What Should a Contractor’s Contract Include?

January 6th, 2020

When hiring a contractor for a home improvement project, homeowners may feel choosing the contractor will be the hardest part of the ordeal. When, in actuality, determining the proper specifications for the contractors contract may be harder yet.

For example, lets say you have hired upvc windows and doors for windows, then make sure that you read all the terms and conditions included in it.

A contractors contract, is an in depth piece of paperwork, that must include many important details in order to protect the homeowner financially.

Before signing a contractor for a home improvement project, the homeowner should always obtain a contract bid on the work.

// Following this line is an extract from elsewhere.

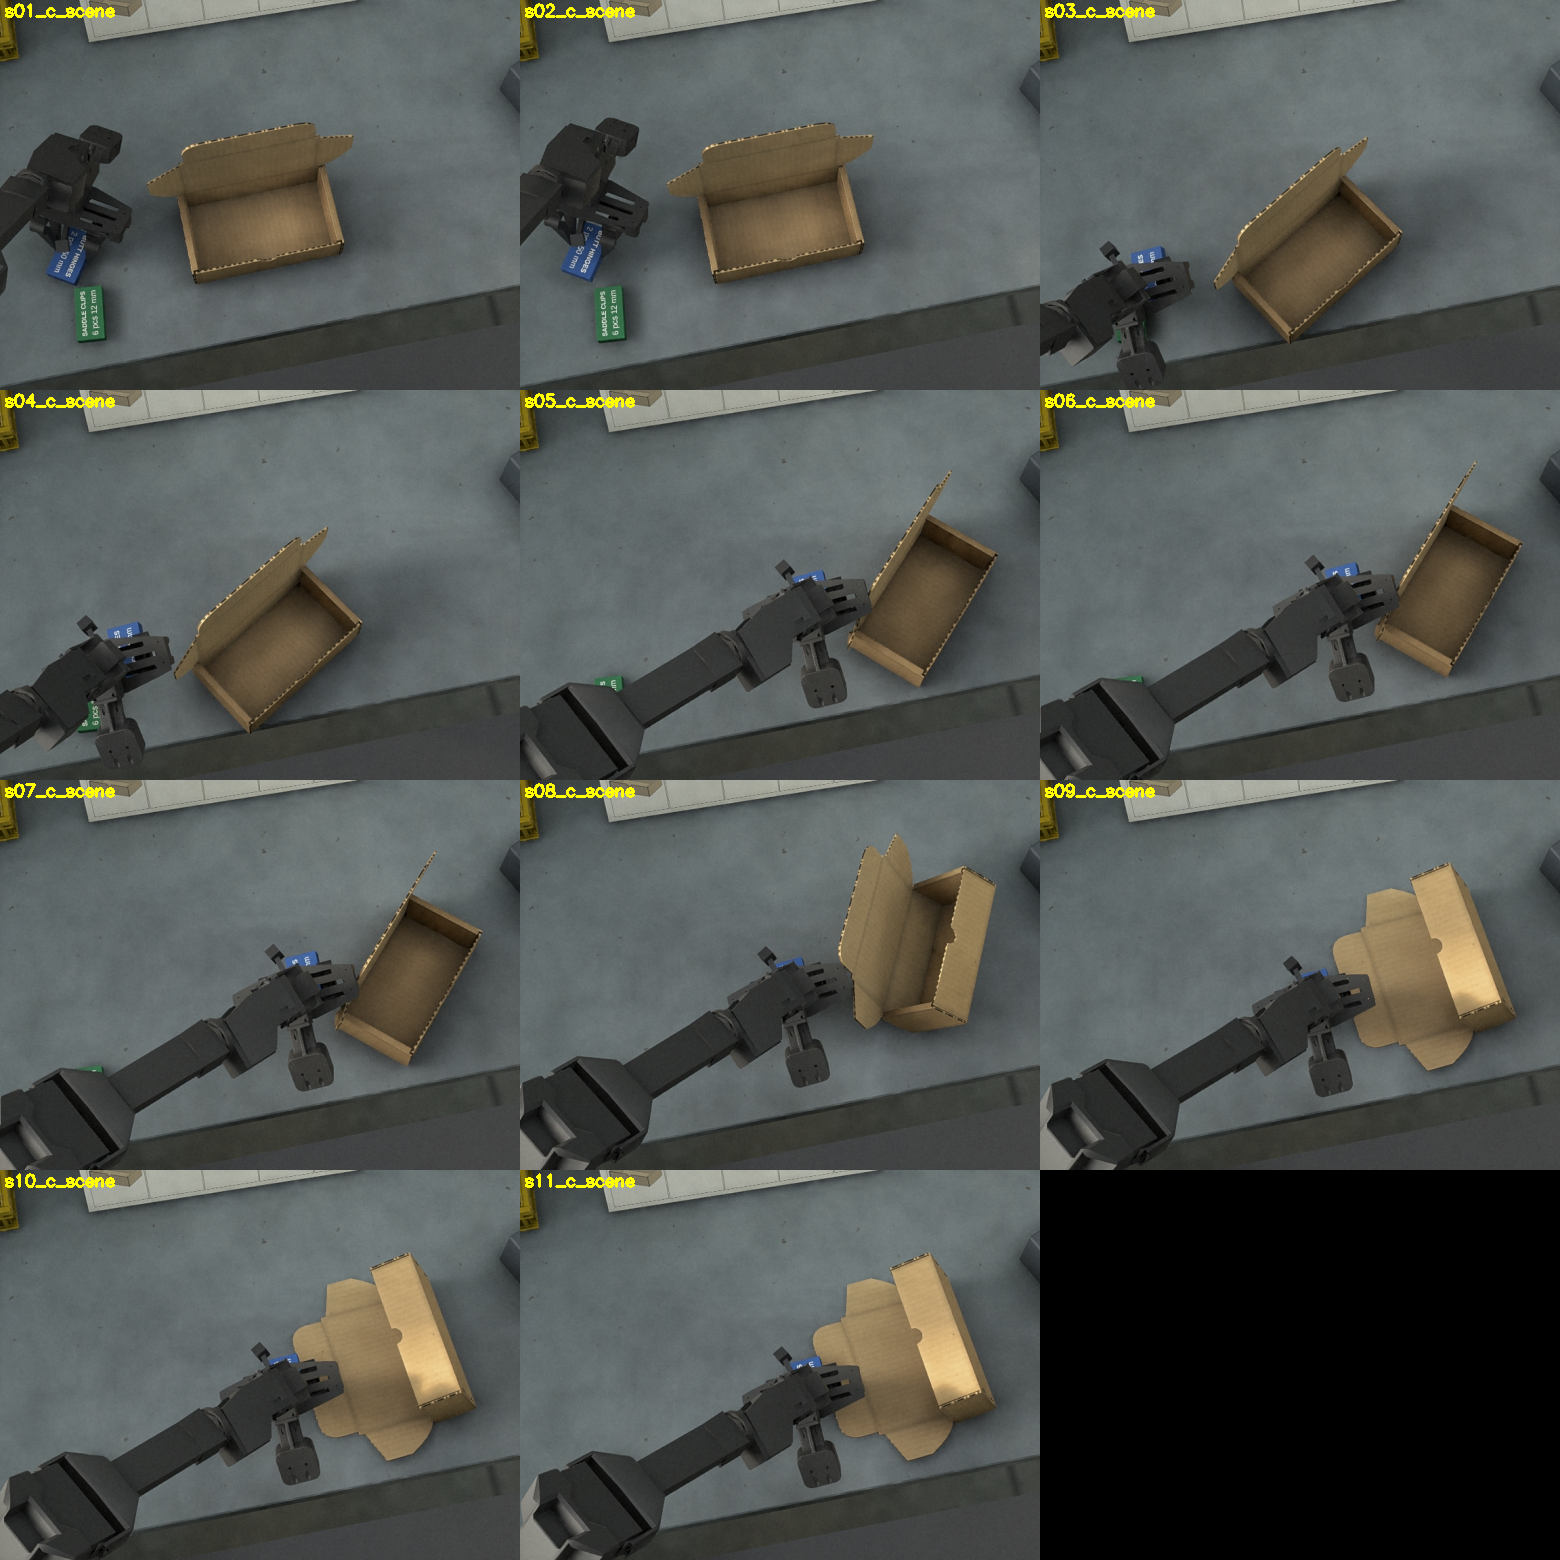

This contract bid must include a time schedule, for both beginning and completing the work, a complete materials list, an exclusion list of items not provided by the contractor, the names and contact information for any subcontractors to be used on the job, clean-up and demolition provisions, a payment schedule, and the procedure specifics for any changes that may need to be made to the original plans. Professional contractors will not be swayed by this list of contract inclusions. On the contrary, these inclusions should be commonplace for all contracts presented by a good contractor.

Proper insurance and waivers will be needed before the completion of any home improvement contract.

A contractor will need to have the proper insurance coverage before beginning a home improvement project. The proper insurance coverage will include coverage for the homeowner’s dwelling, neighbor’s dwellings, as well as, medical insurance for both the workers and passers by. If a contractor does not have enough insurance to cover any and all accidental cases, both to a dwelling or a person, they need not be hired for a home improvement project.

As the home improvement project comes to a close, the homeowner will need to have waivers signed by all subcontractors and suppliers, stating that the homeowner is not responsible for paying any fees or monies owed. The only substitute for these waivers, would be a signed payment verification form from the subcontractors and suppliers, stating they have already been paid in full.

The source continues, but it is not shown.